The system is a plan view of a gimbal according to an embodiment of the present invention, FIG. 2 is a side cross-sectional view of an embodiment, and FIG. 3 is a sectional view of an embodiment.

In the figure, the gimbal spring 10 of the present embodiment is composed of a load beam 1, a flexible body 3, and a base plate 4, and a floating magnetic head 5 is provided at the tip of the flexible body 3. have.

The rod beam 1 has a shape that gradually decreases in width toward the tip side where the floating magnetic head 5 is installed, and has a width wider than the width of the floating magnetic head 5. It is. At both ends of the rod beam 1, bent portions 1a and 1a having a predetermined height extending to the tip portion in the longitudinal direction are formed.

The bent portions 1a and 1a are bent to the mounting side of the floating magnetic head 5 of the rod beam 1 (the media 9 such as the magnetic disk of the floating magnetic head 5 and the opposing surface 5a side). The height is approximately 1/2 of the thickness of the floating magnetic head 5.

In this way, since the bent portions 1a and 1a extending from the tip of the rod beam 1 are formed to stand by the mounting shaft of the floating magnetic head 5, the ends of the bent portions 1a and 1a are shown in FIG. Likewise, a part of the floating magnetic head 5 is covered from both sides.

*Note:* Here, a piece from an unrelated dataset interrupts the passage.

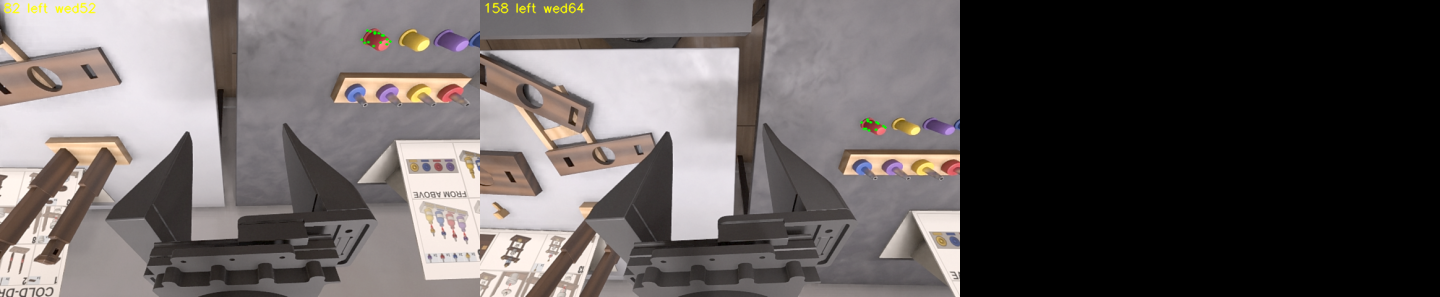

In the flexible body 3, as shown in FIG. 3, the groove 3a is formed by etching or the like, and the bonding surface 3b with the floating magnetic head 5 is integrally formed. The flexible body 3 is provided near the distal end of the rod beam 1 on the side of the floating magnetic head 5 by means of welding or the like.

The floating magnetic head 5 is fixed to the adhesive face 3b of the flexible body 3 by an adhesive or the like, and is positioned with a part protruding from the tip of the rod beam 1.

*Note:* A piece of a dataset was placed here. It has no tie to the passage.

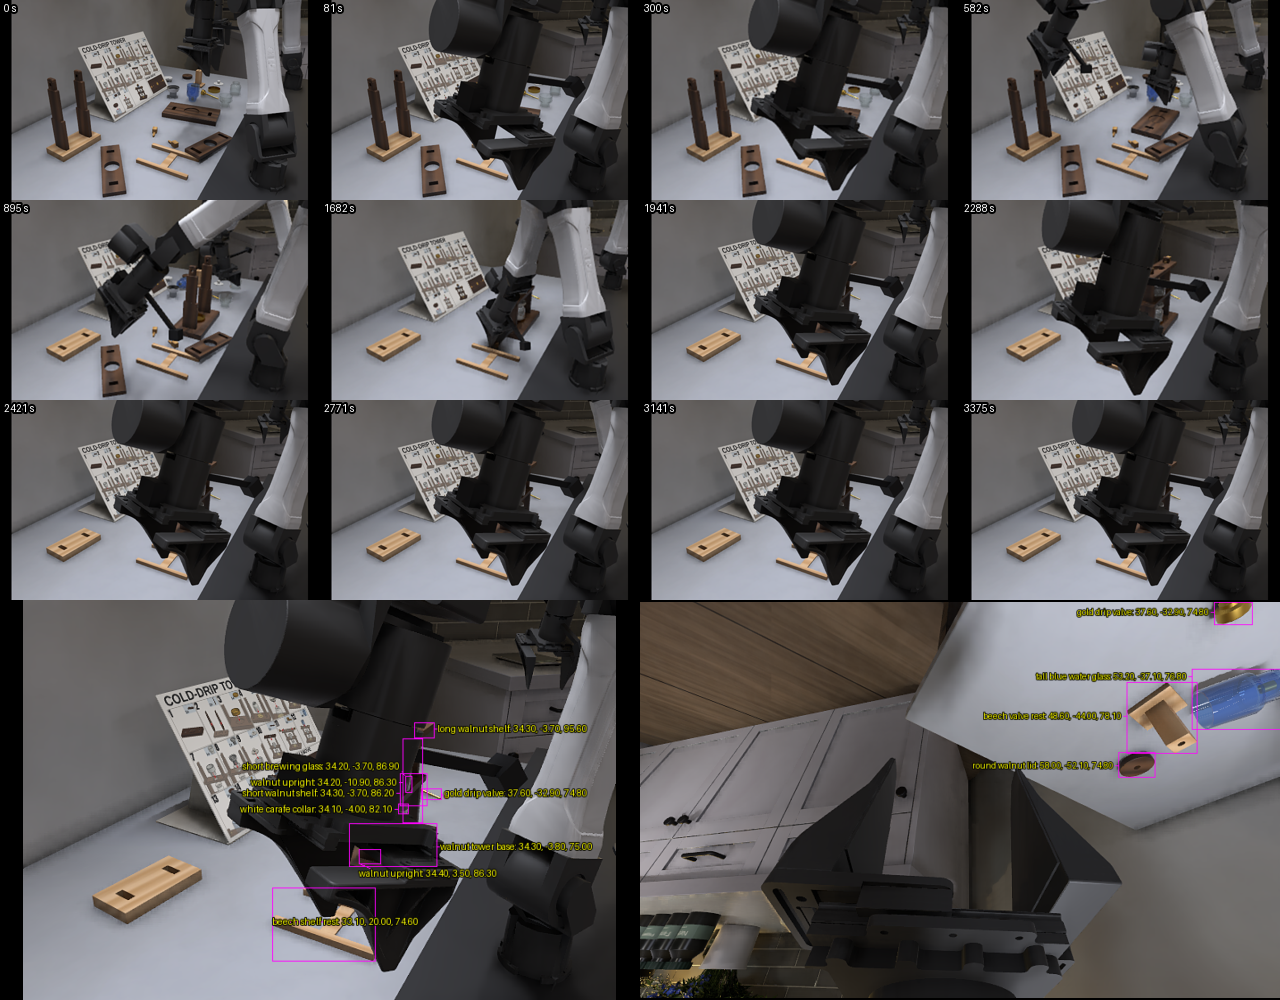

Moreover, the coil 6 is formed in the floating magnetic head 5, and the lead wire is extended from this coil 6. As shown in FIG.

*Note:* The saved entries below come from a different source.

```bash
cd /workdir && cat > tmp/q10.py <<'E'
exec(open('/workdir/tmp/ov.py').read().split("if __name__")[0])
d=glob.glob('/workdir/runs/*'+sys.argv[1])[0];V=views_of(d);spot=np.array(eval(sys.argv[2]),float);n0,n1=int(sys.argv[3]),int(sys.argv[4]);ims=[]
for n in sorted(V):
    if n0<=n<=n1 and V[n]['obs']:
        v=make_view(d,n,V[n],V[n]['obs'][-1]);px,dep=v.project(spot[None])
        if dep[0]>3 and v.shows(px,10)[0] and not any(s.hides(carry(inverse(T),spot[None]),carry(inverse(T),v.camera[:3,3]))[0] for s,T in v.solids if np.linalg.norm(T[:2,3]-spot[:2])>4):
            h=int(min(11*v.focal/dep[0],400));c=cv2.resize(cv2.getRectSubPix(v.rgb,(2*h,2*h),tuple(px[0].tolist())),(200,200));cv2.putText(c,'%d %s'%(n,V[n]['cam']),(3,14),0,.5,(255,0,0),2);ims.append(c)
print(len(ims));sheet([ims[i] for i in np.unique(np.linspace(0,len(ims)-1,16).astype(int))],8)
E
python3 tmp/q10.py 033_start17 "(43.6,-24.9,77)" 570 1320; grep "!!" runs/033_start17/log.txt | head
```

The bent portion 1a of the rod beam 1 is formed with two fixed latches 8 at the front and rear, and the lead wires 7 are formed by the fixed latches 8. Keeping up. The shape of the rod beam 1 is wider than that of the floating magnetic head 5, and the bent portion 1a may extend to the tip portion in the longitudinal direction, and the shape of the rod beam 1 is not limited to the embodiment.

As described above, according to the present invention, a bent portion which forms the rod beam wider than the floating magnetic head and stands up so as to cover the floating magnetic head on the installation side of the floating magnetic head in both longitudinal directions of the rod beam is provided. As a result, the height of the bent portion does not depend on the thickness of the floating magnetic head, thereby making the whole thinner and thereby narrowing the space between the magnetic disks, thereby achieving the effect of miniaturizing the magnetic disk drive. Lose.

In addition, since the load beam is wider than the floating magnetic head and the bend portion is formed in the longitudinal direction, the drawback of weakening the strength of the rod beam distal end caused by standing the bent portion on the installation side of the floating magnetic head is eliminated and maintains sufficient strength. Can be.

Claims (1)

A gimbal spring having a load beam for supporting a floating magnetic head, wherein the load beam is formed to be wider than the floating magnetic head, and the floating beam is installed on the installation side of the floating magnetic head over both longitudinal directions of the load beam. A gimbal spring of a floating magnetic head, characterized by forming a bent portion standing up to cover the magnetic head.